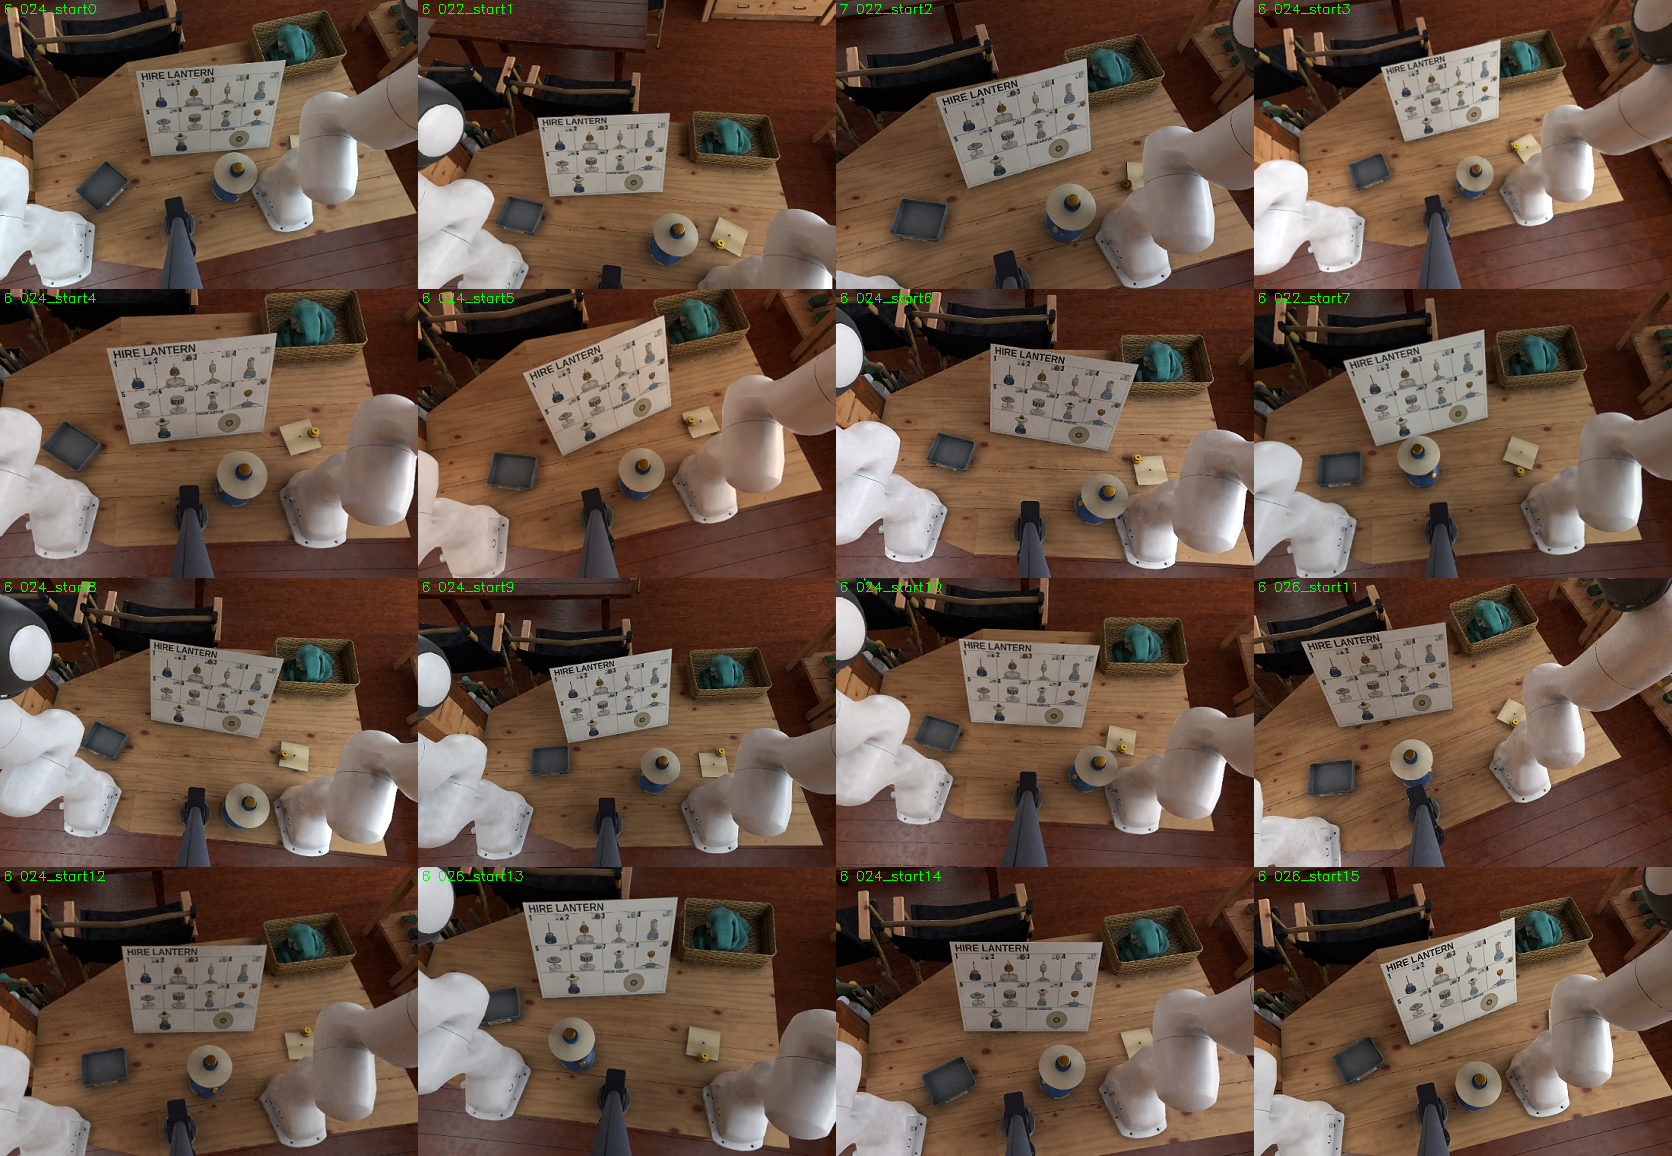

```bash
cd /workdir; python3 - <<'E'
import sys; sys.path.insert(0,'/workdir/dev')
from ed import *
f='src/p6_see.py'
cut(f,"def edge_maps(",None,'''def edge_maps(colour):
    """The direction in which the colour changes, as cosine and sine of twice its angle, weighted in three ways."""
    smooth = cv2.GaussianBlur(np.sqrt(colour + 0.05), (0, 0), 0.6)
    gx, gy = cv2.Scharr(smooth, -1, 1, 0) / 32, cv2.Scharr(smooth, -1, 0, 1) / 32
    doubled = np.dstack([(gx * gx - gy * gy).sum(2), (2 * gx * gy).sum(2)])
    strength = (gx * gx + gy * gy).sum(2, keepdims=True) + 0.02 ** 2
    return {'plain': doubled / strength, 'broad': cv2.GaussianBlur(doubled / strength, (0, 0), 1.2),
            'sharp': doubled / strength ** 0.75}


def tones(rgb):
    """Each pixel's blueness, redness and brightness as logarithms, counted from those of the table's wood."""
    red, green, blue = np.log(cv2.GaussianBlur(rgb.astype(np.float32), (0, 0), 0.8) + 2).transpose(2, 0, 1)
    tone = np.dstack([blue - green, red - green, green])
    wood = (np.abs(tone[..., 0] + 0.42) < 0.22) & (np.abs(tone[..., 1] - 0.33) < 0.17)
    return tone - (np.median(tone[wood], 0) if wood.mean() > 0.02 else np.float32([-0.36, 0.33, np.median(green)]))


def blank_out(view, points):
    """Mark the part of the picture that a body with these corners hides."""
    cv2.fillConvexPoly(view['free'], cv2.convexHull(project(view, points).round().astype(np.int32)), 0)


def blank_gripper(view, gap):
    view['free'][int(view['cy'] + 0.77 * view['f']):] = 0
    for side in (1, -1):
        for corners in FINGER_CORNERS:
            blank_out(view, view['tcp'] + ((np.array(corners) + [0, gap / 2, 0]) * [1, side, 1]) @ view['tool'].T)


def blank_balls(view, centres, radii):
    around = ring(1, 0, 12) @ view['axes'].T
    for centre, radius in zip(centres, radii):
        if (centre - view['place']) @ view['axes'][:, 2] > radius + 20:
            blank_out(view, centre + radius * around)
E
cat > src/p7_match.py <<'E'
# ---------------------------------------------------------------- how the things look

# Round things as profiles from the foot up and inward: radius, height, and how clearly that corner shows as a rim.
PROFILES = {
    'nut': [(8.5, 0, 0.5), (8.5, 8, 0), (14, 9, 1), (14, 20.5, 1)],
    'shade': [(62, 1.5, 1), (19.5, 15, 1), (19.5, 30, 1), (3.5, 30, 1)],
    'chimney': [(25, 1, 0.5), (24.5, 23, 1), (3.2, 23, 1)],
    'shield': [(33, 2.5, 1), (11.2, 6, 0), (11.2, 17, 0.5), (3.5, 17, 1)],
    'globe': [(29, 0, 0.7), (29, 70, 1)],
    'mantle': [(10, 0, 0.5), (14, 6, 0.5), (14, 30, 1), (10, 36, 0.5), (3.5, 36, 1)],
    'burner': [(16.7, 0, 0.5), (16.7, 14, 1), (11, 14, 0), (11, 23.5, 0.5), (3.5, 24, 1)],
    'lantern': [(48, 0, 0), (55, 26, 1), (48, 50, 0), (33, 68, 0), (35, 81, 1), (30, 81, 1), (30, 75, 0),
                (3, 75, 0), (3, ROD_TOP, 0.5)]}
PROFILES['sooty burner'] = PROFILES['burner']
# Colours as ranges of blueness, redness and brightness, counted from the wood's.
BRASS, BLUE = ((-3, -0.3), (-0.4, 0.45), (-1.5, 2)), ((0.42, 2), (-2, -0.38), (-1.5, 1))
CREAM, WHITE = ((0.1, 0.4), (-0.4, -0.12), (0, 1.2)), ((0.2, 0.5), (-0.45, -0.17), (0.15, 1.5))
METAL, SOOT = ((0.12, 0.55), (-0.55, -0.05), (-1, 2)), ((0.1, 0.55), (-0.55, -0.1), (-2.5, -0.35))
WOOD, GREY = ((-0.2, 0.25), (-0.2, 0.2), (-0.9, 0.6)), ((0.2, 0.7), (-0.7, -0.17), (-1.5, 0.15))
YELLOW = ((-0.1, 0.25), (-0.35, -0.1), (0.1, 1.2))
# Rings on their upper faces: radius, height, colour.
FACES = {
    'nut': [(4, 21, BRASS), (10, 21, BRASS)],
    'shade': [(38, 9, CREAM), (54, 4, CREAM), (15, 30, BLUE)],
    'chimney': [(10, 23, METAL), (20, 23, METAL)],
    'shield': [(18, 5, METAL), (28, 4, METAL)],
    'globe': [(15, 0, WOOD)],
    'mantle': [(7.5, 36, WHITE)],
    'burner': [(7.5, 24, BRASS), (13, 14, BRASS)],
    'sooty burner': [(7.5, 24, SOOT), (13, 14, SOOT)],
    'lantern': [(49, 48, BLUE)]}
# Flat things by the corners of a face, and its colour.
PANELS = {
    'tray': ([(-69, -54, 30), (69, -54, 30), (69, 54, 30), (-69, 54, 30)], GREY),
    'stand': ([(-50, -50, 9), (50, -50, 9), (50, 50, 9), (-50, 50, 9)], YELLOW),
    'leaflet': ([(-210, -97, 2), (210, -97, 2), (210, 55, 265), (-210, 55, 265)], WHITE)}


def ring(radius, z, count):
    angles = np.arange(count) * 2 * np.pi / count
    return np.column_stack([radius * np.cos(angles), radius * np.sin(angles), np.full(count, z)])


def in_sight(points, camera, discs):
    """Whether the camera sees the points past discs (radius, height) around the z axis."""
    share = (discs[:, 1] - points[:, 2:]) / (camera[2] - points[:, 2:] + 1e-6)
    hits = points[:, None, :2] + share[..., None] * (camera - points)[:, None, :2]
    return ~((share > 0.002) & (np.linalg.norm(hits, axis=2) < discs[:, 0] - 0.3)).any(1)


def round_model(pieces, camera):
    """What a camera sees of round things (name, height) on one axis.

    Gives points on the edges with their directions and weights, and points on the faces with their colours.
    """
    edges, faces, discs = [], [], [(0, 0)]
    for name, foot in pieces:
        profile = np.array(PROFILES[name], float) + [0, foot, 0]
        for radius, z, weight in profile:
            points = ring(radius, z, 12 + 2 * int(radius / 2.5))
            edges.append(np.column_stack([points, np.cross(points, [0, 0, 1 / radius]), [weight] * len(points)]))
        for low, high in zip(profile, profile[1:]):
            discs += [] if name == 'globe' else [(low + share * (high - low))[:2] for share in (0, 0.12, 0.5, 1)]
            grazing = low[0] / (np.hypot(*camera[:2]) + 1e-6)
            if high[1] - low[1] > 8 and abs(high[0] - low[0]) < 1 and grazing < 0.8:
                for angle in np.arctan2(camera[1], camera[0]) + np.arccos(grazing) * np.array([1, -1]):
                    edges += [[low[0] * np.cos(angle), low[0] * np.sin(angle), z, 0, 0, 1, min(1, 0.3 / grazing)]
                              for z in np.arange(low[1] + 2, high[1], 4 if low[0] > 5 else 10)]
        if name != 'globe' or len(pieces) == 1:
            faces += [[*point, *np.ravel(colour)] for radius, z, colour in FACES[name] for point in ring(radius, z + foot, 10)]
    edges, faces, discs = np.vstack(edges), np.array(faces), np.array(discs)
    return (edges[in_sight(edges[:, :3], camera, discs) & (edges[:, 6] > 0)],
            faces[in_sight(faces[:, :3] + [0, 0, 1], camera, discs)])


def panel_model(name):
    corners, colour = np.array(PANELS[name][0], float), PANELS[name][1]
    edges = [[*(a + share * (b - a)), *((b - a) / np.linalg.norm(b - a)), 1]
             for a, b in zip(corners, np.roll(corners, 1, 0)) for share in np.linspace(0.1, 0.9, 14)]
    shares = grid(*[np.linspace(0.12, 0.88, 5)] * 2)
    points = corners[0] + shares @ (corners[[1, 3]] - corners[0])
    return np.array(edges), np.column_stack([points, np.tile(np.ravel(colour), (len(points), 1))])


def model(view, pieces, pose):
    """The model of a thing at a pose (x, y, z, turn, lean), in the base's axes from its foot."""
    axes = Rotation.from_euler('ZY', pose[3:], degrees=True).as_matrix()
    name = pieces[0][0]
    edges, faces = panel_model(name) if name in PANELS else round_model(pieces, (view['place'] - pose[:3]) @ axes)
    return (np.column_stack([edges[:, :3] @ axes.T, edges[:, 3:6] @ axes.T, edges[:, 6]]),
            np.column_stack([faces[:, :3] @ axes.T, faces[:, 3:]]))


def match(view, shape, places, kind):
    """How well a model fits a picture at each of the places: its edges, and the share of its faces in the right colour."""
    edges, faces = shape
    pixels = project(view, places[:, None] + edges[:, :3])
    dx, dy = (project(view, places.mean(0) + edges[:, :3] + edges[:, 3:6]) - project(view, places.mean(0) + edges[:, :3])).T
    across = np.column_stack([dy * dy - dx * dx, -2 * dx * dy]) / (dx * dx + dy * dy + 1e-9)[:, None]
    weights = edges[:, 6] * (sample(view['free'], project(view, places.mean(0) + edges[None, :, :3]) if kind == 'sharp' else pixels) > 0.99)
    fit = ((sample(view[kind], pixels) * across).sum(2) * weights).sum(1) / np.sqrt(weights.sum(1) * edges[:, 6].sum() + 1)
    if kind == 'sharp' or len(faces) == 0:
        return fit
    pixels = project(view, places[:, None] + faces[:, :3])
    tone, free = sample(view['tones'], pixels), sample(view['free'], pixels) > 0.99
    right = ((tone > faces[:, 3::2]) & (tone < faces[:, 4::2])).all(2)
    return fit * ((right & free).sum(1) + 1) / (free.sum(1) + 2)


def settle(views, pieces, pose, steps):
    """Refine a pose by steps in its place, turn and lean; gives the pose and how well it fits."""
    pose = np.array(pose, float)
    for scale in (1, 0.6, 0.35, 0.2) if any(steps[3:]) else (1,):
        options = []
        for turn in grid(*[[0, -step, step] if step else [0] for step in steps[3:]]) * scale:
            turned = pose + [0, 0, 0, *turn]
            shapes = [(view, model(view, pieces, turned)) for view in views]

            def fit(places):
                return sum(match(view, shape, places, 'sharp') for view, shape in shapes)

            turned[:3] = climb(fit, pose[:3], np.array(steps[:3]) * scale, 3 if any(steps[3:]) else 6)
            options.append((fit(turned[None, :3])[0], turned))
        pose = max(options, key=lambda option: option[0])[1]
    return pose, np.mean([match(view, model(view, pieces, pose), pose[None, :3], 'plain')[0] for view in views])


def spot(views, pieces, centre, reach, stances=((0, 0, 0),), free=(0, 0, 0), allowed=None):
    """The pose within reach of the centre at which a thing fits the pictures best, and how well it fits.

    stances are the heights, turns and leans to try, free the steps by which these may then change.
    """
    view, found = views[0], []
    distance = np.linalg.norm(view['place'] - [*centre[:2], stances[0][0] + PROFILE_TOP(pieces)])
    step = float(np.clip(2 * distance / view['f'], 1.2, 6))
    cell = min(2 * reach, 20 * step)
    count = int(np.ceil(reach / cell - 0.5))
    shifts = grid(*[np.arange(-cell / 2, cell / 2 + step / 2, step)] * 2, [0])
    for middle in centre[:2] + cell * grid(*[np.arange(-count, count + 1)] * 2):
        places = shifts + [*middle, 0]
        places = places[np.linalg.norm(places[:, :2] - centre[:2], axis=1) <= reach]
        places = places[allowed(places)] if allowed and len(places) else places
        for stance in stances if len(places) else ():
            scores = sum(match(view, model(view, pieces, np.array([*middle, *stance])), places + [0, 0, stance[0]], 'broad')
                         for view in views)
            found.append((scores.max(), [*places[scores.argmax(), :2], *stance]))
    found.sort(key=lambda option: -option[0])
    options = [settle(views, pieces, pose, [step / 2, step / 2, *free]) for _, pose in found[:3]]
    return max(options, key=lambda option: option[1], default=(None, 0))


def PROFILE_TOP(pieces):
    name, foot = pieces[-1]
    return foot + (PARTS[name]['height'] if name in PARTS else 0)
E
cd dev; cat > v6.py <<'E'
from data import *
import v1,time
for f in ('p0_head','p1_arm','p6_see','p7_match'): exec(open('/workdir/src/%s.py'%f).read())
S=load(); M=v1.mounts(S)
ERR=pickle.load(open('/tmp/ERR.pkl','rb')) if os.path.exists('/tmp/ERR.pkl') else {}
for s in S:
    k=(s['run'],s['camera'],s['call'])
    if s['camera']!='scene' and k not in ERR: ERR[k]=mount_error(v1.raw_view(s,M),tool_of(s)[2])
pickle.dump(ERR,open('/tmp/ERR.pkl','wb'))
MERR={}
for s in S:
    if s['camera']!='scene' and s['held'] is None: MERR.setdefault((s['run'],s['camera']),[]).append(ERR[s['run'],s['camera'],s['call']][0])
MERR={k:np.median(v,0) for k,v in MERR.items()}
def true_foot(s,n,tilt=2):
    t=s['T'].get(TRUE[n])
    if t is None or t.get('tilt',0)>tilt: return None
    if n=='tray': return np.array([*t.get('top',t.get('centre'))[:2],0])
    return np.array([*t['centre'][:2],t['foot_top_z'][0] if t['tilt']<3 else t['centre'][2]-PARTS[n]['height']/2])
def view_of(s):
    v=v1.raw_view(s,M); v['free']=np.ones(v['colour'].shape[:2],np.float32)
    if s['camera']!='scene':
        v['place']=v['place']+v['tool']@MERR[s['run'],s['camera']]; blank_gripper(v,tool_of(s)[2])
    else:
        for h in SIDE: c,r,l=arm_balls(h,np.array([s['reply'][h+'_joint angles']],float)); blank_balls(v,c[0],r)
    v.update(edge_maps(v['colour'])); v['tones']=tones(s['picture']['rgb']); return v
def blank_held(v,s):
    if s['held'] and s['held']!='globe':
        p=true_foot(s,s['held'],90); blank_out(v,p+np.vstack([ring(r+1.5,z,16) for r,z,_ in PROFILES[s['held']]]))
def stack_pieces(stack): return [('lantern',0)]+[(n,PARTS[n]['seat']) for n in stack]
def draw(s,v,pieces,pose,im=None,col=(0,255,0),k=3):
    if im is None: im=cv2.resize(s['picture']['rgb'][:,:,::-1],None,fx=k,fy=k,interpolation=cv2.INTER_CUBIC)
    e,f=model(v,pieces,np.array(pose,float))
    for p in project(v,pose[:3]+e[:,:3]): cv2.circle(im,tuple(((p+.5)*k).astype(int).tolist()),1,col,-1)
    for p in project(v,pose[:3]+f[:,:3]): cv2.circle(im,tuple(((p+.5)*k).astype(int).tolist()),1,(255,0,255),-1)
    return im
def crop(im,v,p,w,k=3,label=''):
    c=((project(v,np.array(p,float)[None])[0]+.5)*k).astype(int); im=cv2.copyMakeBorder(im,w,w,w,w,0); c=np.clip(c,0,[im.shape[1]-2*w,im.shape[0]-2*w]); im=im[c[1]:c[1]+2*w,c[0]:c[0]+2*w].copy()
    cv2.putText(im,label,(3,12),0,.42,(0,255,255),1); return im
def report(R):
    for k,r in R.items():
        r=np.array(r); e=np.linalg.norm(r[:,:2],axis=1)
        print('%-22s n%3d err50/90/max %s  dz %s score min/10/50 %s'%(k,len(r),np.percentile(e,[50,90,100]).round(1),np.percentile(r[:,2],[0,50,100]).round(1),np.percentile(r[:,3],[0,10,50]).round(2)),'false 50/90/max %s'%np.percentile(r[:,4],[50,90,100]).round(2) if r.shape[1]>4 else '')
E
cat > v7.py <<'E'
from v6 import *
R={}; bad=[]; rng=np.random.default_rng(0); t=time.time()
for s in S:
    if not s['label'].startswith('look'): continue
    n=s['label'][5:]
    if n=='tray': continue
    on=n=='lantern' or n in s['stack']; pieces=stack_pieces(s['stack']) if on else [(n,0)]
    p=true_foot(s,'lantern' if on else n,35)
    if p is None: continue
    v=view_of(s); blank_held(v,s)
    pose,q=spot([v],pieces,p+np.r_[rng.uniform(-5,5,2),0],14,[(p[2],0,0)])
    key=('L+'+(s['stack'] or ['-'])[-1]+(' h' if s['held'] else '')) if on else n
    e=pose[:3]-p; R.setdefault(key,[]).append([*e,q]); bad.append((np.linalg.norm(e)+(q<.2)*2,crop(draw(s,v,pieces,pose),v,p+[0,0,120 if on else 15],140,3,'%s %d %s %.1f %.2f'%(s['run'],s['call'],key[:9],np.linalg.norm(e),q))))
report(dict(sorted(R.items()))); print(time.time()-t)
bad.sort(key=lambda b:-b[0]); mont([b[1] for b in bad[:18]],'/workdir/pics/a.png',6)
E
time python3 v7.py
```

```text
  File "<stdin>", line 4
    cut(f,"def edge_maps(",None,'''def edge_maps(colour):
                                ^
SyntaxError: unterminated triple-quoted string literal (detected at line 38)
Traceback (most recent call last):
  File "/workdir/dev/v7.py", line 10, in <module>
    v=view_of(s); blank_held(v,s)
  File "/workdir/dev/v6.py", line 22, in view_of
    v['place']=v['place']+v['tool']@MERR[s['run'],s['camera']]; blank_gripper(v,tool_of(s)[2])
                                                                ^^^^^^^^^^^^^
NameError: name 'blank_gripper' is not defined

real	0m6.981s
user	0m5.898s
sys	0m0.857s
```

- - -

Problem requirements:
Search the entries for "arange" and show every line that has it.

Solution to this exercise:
    angles = np.arange(count) * 2 * np.pi / count
                              for z in np.arange(low[1] + 2, high[1], 4 if low[0] > 5 else 10)]
    shifts = grid(*[np.arange(-cell / 2, cell / 2 + step / 2, step)] * 2, [0])
    for middle in centre[:2] + cell * grid(*[np.arange(-count, count + 1)] * 2):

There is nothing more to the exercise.